Sun, Sep 25, 2005 - Page 2 News List

Staying mentally active seen as key to limiting brain degeneration in aging

STAFF WRITER

A neurologist told the Taiwanese Alzheimer's Disease Association's annual convention yesterday that too much TV and depression have been linked to degenerative brain disorders.

Hsu Wen-chun (徐文俊), a physician in the neurology department of Chang Gung Memorial Hospital, said new research has shown that excessive TV viewing is linked to brain deterioration, with every extra hour spent watching TV increasing the likelihood of getting a degenerative disorder by 1.3 times.

Hsu said that Alzheimer's was a gradual process of brain degeneration and that the disease can only be diagnosed when the symptoms have become apparent.

Treatment can at best only stop further deterioration, not reverse the damage.

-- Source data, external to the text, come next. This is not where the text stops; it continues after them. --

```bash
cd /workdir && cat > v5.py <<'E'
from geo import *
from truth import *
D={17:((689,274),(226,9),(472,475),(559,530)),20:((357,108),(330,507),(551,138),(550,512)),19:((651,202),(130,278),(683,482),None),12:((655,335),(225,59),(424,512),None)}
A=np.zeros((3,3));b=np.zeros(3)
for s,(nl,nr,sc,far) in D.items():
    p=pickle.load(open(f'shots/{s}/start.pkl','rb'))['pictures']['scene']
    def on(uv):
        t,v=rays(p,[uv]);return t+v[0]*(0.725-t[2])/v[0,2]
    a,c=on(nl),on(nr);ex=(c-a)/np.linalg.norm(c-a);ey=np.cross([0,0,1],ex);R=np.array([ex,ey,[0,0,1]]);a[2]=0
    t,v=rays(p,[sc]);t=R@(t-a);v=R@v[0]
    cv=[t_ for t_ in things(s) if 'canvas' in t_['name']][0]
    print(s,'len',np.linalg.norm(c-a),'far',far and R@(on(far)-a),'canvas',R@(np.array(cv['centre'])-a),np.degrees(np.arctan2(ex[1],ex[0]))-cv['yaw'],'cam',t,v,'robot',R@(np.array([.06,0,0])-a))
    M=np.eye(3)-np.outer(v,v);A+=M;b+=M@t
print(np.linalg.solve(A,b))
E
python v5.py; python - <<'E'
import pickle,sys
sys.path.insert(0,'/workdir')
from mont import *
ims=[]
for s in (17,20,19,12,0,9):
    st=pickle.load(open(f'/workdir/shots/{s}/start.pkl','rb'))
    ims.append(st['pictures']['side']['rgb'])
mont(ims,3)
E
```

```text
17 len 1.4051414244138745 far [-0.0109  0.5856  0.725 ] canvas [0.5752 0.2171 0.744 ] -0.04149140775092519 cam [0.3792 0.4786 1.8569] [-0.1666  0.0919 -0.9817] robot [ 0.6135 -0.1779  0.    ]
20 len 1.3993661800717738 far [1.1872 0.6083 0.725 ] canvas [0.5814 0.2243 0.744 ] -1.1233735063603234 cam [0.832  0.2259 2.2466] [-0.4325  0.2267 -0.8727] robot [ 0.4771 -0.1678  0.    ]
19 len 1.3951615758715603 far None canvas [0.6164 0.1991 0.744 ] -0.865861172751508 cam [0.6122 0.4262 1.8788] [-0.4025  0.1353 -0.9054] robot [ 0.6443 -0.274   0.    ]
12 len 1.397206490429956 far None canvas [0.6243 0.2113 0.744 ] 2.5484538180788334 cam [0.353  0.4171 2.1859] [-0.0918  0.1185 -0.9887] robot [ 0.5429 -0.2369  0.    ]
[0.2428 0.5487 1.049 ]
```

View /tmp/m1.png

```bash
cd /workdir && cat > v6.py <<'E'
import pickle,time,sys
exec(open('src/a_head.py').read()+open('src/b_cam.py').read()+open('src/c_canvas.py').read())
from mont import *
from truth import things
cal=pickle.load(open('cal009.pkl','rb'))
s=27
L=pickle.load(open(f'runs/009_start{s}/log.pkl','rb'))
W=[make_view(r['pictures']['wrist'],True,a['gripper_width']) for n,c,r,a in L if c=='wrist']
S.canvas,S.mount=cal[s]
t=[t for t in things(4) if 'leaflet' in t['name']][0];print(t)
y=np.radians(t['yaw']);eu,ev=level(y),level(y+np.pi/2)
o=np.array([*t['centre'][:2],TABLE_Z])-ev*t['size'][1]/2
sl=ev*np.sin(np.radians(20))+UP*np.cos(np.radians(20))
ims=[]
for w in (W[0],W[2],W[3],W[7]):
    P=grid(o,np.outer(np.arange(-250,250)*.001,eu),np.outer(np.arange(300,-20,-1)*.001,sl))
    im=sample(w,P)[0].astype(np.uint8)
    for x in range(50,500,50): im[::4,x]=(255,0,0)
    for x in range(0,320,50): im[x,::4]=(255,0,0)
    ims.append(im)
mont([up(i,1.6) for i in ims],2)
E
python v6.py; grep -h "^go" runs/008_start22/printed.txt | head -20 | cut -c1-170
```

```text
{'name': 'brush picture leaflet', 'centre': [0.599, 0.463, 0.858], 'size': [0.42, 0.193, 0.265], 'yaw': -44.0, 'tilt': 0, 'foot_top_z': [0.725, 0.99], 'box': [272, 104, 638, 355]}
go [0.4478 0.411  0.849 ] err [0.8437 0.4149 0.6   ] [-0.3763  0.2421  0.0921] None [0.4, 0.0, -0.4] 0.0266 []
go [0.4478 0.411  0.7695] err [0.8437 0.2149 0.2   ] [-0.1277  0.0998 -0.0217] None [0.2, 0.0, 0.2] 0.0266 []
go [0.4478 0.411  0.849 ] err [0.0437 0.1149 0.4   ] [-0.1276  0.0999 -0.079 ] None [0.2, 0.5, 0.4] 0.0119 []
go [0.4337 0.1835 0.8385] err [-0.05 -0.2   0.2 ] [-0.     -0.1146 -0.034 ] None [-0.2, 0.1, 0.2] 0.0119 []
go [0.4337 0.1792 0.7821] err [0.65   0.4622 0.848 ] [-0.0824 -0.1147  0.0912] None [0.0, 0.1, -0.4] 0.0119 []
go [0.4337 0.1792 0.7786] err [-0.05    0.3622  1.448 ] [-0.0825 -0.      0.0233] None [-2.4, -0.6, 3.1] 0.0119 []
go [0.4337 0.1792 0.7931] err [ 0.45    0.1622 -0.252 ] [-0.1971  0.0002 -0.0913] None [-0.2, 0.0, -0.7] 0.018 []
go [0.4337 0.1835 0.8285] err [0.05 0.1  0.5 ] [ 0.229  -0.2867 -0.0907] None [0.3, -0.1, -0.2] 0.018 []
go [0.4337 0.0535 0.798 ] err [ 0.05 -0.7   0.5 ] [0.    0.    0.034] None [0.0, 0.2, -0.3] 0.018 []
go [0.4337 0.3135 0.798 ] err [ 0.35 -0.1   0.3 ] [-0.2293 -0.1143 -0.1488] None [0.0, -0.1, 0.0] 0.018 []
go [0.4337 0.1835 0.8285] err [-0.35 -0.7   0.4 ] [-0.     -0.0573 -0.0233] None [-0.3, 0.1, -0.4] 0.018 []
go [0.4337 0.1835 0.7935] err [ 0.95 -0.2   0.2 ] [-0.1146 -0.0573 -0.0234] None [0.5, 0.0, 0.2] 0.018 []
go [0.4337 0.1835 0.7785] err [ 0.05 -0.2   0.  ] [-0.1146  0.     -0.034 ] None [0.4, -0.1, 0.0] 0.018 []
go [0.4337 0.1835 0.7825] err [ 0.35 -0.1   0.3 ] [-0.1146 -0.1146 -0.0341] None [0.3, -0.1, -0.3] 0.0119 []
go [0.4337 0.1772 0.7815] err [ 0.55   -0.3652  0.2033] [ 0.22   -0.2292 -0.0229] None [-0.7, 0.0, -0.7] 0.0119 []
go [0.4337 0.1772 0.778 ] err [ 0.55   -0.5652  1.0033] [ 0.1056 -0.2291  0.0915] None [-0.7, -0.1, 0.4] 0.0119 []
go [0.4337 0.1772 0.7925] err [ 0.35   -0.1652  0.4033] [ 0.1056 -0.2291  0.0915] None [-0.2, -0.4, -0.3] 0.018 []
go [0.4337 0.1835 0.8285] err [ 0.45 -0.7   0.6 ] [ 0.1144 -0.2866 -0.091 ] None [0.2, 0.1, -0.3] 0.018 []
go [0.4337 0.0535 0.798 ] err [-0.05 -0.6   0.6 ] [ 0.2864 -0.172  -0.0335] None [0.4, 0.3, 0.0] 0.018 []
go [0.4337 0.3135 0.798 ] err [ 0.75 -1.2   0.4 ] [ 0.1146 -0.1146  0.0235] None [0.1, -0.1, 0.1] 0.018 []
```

Even after treatment, Hsu said, the best that one can hope for is that the brain is returned to the state it was in a year before diagnosis was made.

Medical experts said the best way forward is to focus on prevention rather than treatment.

Hsu said remaining both mentally active -- by reading, playing chess or mahjong or other such activities -- and spiritually active are vital.

He said having strong religious beliefs also seemed to have a positive effect.

Research has suggested the reason watching TV might have a damaging effect on the brain is because when people watch TV their brains passively receive information rather than actively processing it.

Hsu said that depression might also be related to degenerative disorders, with those who develop depression after middle age being more susceptible.

He said that a common misconception is that degenerative disorders only occur in the elderly. He said people could develop symptoms in their 40s or 50s.

"If you find yourself forgetting things you usually remember such as locking the door or forgetting to turn off the tap, then you might do well to get a check-up," he said.

The conference heard that the combined efforts of a privately owned medical manufacturer and a hospital have lead to a new drug called YC-1, which has shown positive improvements in memory in clinical trials for mice with degenerative disorders.